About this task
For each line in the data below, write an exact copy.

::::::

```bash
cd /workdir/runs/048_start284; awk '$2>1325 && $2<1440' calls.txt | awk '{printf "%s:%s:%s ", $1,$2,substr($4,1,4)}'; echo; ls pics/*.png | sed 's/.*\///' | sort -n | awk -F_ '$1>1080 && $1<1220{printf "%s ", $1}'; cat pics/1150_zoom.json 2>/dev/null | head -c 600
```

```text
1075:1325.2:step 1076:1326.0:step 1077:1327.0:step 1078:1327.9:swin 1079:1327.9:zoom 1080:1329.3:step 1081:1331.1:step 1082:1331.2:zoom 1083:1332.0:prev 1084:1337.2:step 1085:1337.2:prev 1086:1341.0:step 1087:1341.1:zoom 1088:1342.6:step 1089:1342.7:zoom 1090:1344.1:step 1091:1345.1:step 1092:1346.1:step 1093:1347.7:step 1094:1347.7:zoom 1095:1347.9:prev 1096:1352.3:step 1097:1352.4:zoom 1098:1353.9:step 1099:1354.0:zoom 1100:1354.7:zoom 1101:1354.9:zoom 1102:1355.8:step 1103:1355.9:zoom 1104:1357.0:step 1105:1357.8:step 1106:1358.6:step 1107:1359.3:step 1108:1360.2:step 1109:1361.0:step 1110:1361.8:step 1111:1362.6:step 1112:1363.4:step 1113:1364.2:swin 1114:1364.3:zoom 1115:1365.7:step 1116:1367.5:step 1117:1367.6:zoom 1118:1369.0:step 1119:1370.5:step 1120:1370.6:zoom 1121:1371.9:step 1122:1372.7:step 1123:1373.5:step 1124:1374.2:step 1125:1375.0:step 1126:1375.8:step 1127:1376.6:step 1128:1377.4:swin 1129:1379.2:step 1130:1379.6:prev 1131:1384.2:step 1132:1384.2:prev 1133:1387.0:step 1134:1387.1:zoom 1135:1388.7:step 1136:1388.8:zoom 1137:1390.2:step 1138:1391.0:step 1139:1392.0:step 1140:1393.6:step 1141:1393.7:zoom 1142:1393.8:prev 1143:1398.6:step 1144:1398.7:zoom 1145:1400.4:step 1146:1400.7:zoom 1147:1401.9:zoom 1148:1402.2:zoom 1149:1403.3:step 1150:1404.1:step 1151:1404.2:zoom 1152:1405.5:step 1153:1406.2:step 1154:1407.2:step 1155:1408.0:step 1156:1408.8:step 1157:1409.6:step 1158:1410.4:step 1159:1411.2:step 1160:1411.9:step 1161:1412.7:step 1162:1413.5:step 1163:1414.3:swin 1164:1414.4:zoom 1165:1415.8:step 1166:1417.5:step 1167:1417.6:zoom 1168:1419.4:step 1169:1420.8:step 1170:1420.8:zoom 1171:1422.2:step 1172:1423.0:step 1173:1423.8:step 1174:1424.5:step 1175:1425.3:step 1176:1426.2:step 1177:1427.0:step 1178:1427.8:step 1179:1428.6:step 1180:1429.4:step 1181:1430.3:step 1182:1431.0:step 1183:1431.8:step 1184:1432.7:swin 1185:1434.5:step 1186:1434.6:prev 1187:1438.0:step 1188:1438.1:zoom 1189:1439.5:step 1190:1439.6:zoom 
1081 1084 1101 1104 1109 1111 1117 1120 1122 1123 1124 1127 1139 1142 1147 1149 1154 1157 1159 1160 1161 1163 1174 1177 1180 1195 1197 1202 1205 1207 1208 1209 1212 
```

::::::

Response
```bash
cd /workdir/runs/048_start284; awk '$2>1325 && $2<1440' calls.txt | awk '{printf "%s:%s:%s ", $1,$2,substr($4,1,4)}'; echo; ls pics/*.png | sed 's/.*\///' | sort -n | awk -F_ '$1>1080 && $1<1220{printf "%s ", $1}'; cat pics/1150_zoom.json 2>/dev/null | head -c 600
```

```text
1075:1325.2:step 1076:1326.0:step 1077:1327.0:step 1078:1327.9:swin 1079:1327.9:zoom 1080:1329.3:step 1081:1331.1:step 1082:1331.2:zoom 1083:1332.0:prev 1084:1337.2:step 1085:1337.2:prev 1086:1341.0:step 1087:1341.1:zoom 1088:1342.6:step 1089:1342.7:zoom 1090:1344.1:step 1091:1345.1:step 1092:1346.1:step 1093:1347.7:step 1094:1347.7:zoom 1095:1347.9:prev 1096:1352.3:step 1097:1352.4:zoom 1098:1353.9:step 1099:1354.0:zoom 1100:1354.7:zoom 1101:1354.9:zoom 1102:1355.8:step 1103:1355.9:zoom 1104:1357.0:step 1105:1357.8:step 1106:1358.6:step 1107:1359.3:step 1108:1360.2:step 1109:1361.0:step 1110:1361.8:step 1111:1362.6:step 1112:1363.4:step 1113:1364.2:swin 1114:1364.3:zoom 1115:1365.7:step 1116:1367.5:step 1117:1367.6:zoom 1118:1369.0:step 1119:1370.5:step 1120:1370.6:zoom 1121:1371.9:step 1122:1372.7:step 1123:1373.5:step 1124:1374.2:step 1125:1375.0:step 1126:1375.8:step 1127:1376.6:step 1128:1377.4:swin 1129:1379.2:step 1130:1379.6:prev 1131:1384.2:step 1132:1384.2:prev 1133:1387.0:step 1134:1387.1:zoom 1135:1388.7:step 1136:1388.8:zoom 1137:1390.2:step 1138:1391.0:step 1139:1392.0:step 1140:1393.6:step 1141:1393.7:zoom 1142:1393.8:prev 1143:1398.6:step 1144:1398.7:zoom 1145:1400.4:step 1146:1400.7:zoom 1147:1401.9:zoom 1148:1402.2:zoom 1149:1403.3:step 1150:1404.1:step 1151:1404.2:zoom 1152:1405.5:step 1153:1406.2:step 1154:1407.2:step 1155:1408.0:step 1156:1408.8:step 1157:1409.6:step 1158:1410.4:step 1159:1411.2:step 1160:1411.9:step 1161:1412.7:step 1162:1413.5:step 1163:1414.3:swin 1164:1414.4:zoom 1165:1415.8:step 1166:1417.5:step 1167:1417.6:zoom 1168:1419.4:step 1169:1420.8:step 1170:1420.8:zoom 1171:1422.2:step 1172:1423.0:step 1173:1423.8:step 1174:1424.5:step 1175:1425.3:step 1176:1426.2:step 1177:1427.0:step 1178:1427.8:step 1179:1428.6:step 1180:1429.4:step 1181:1430.3:step 1182:1431.0:step 1183:1431.8:step 1184:1432.7:swin 1185:1434.5:step 1186:1434.6:prev 1187:1438.0:step 1188:1438.1:zoom 1189:1439.5:step 1190:1439.6:zoom 
1081 1084 1101 1104 1109 1111 1117 1120 1122 1123 1124 1127 1139 1142 1147 1149 1154 1157 1159 1160 1161 1163 1174 1177 1180 1195 1197 1202 1205 1207 1208 1209 1212 
```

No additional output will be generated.